The contents of the Black Market exploded in their brains like the fruits and flowers of spring.

She was making a list of her favourite things from when she was a little girl. And Sofia saw that the Goose was quietly staring at her. It seemed as though nothing in the world could distract him, and she was delighted. And continued her magical grocery list of items they would retrieve from the Black Market. She was truly more satisfied with the feeling his attention gave her than with any of the objects on her list. And she got it into her head that when they got to the Black Market and were able to stuff their pockets and suitcase with these extraordinary items, then she would reveal to the Goose the depth of her feelings towards him. Thus, she believed it was the Goose’s love that she was going to buy on the Black Market.

“What will you buy all this with?” inquired the Goose. “You don’t have your ring anymore.”

“I happen to have, in my inner pocket, a very important document that will have to be worth something.”

The Goose stopped as though he was going to say something about this, and then shrugged his wings and walked along next to Sofia.

Sofia felt she and the Goose were happy together for the first time in weeks. Even if they never found the Black Market, the idea that it was just up ahead would have lasted them at least several more wonderful days. They felt they were so close to the Black Market. It might appear before them at any minute, the way grand cities surprisingly revealed themselves to travellers. The Goose moved his neck around happily, almost as though he were whistling.

The clouds looked like the bodies of overweight women floating on the surface of a lake. They were on holiday. If their children went and got themselves killed, they would not be able to be reached.

Sofia had to pass near a small village. She was surprised to see so many people on the road. They were milling about as though there was not a war going on. She wasn’t at all sure what had been happening to the people in the towns. She expected they were all being massacred. They would have all been put on trains and sent off to the Enemy country to be murdered. But these people did not seem afraid. She had not realized going into the woods that when she came back out, her people would be entirely different.

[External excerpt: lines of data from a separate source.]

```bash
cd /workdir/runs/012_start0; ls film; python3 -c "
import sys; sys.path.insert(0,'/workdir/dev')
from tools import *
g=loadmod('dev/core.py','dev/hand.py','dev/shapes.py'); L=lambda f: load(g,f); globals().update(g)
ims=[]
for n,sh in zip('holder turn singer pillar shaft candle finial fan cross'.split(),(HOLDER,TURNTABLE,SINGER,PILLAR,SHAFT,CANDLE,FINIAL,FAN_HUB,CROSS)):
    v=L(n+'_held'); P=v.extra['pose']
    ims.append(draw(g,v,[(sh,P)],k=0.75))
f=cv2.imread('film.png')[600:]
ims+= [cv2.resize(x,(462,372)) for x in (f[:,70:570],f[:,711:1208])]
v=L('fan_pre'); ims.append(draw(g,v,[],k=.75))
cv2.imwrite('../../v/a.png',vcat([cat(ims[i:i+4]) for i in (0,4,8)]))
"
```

She thought she could just pass through this town easily. How could the Enemy possibly tell she was not one of the peasants?

But the peasants were regarding her with suspicion. As they passed, they gave her looks that communicated, in no uncertain terms, that they knew she wasn’t one of them. They knew she was a stranger. Their eyes seemed to say, I know who you are—and I have power over you. I can turn you in at any second. Everybody is eventually betrayed by their own.

She was terrified of her own people. These were the survivors. These were the people who had not been killed by the Enemy. These were the turncoats. These were the traitors. They had done nothing at all while the cities were being viciously attacked. They had let the soldiers ride into the cities. She was certain of it. Nothing belonged to her anymore. She was in a very strange country. It was not the country she had grown up in at all. It was all gone. She could tell that now.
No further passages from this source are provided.